Since then, what all students are expected to know and do has been steadily ratcheted upward. CCSS is an example — there are things in the high school math standards that even I didn’t learn in high school, and I took International Baccalaureate calculus. Another example of this is the way states have changed what students must minimally know in order to be described as proficient.
Wisconsin changed its definition of proficiency in 2012, and now our students score a lot lower on the exact same tests than they did just a couple of years ago. Do you really think that only a third of Wisconsin’s teenagers are proficient readers? That’s how it seems, anyway, if you look at the scores.
In 1998, the state of Wisconsin adopted the standards that preceded CCSS in this state. You can still find them online — here are math and English, for example — and you can compare them to Common Core to see what I mean. CCSS standards, in math especially, are far beyond what Wisconsin used to expect of its students. Those claiming that CCSS has “dumbed down” Wisconsin education clearly either don’t know what’s in CCSS or don’t know what CCSS replaced.
That was the claim in Indiana recently, that Common Core was not good enough for Hoosier children. So that state abandoned CCSS and released its own standards that are, well, mostly copied and pasted from the CCSS. Seriously! Read them and see! As even members of Walker’s party are telling him, you put smart people in a room and ask them what children should know to be college ready, and they’re pretty much going to come up with something like what is currently in the Common Core, and you’ll have just wasted everyone’s time and money.

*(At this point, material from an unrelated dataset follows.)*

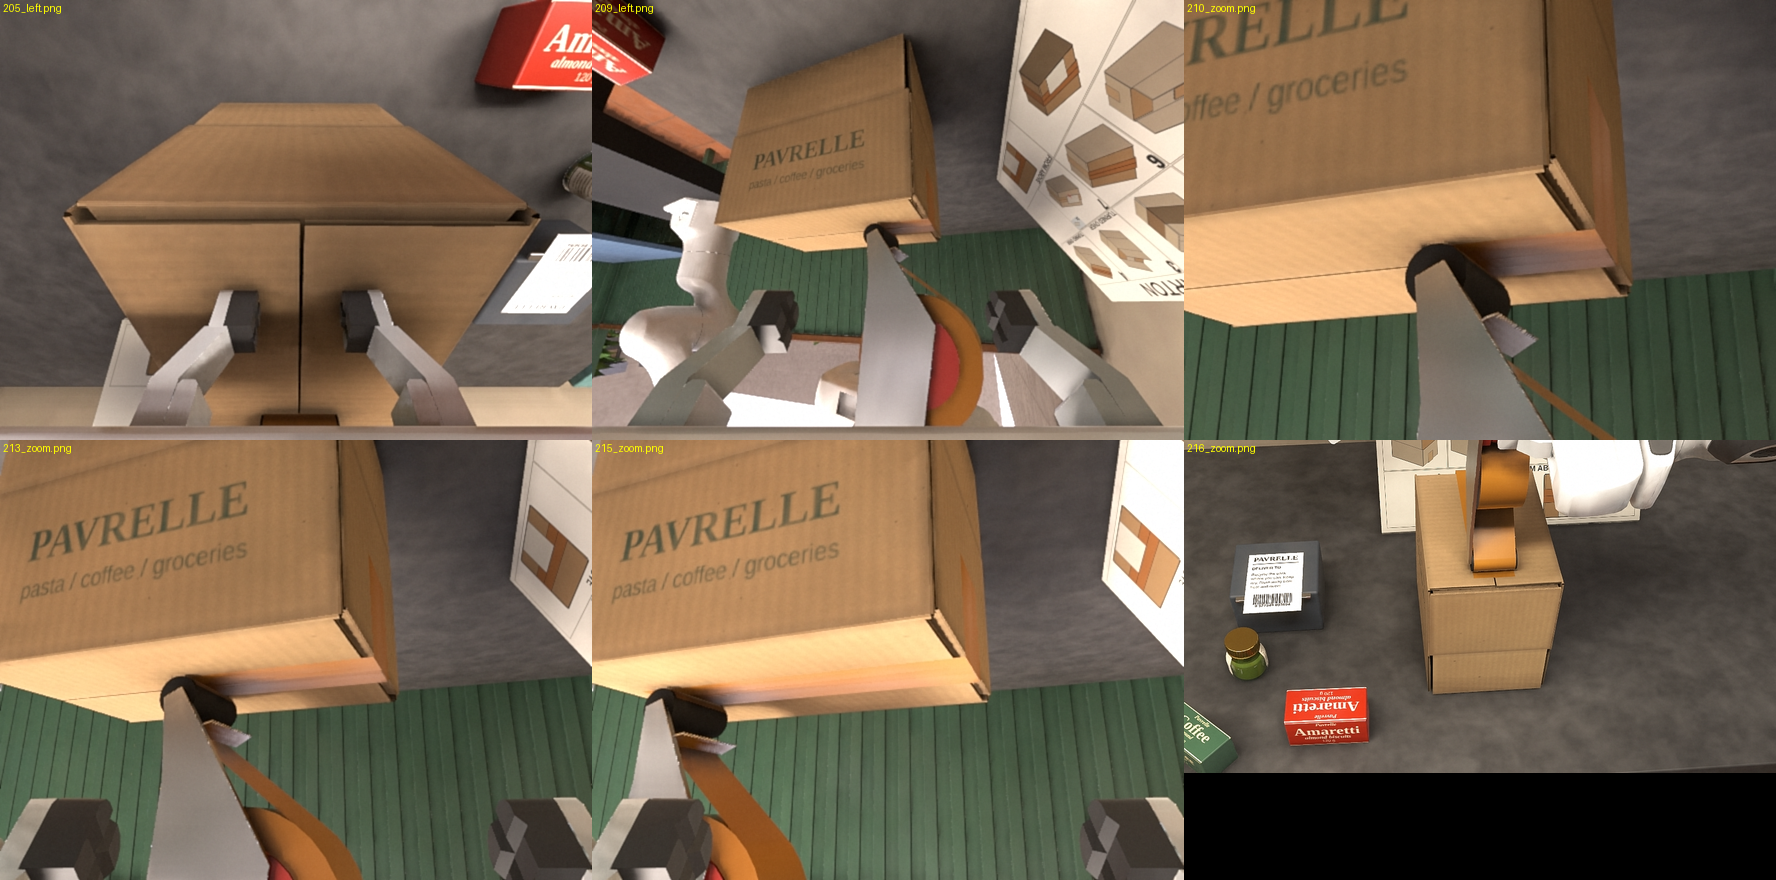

But clearly, Walker thinks that riding the wave of conservative anti-CCSS paranoia will get him votes in November, and doesn’t care about wasting time and money. But isn’t that what we’ve come to expect from him by now?
Postscript: I’ve spent a lot of time over the past couple of years examining my stance on Common Core in terms of the No True Scotsman fallacy. I do that in part because as a liberal blogger throughout the aughts I marveled at how quickly “conservatives” branded George W. Bush as not a true conservative when Bush became toxic following Hurricane Katrina, exploding deficits, the debacle that was Iraq and more. And how, indeed, today’s conservatives have to cast back to Reagan — and not even the real Reagan, but an imaginary version — to find a true conservative icon. The joke among my set was “Conservatism cannot fail, it can only be failed.”
In other words, I wonder if I am suffering the same failure, thinking the Common Core cannot fail, it can only be failed. I worry that I can’t acknowledge the faults in the standards themselves and instead only blame others: the testing industry, stupid critics who haven’t read the standards, Bill Gates, even Reagan his own self for that matter. I don’t think so. Aside from my reservations noted above, I can’t put my finger on anything wrong or even really missing from the standards. But go ahead — prove me wrong in the comments.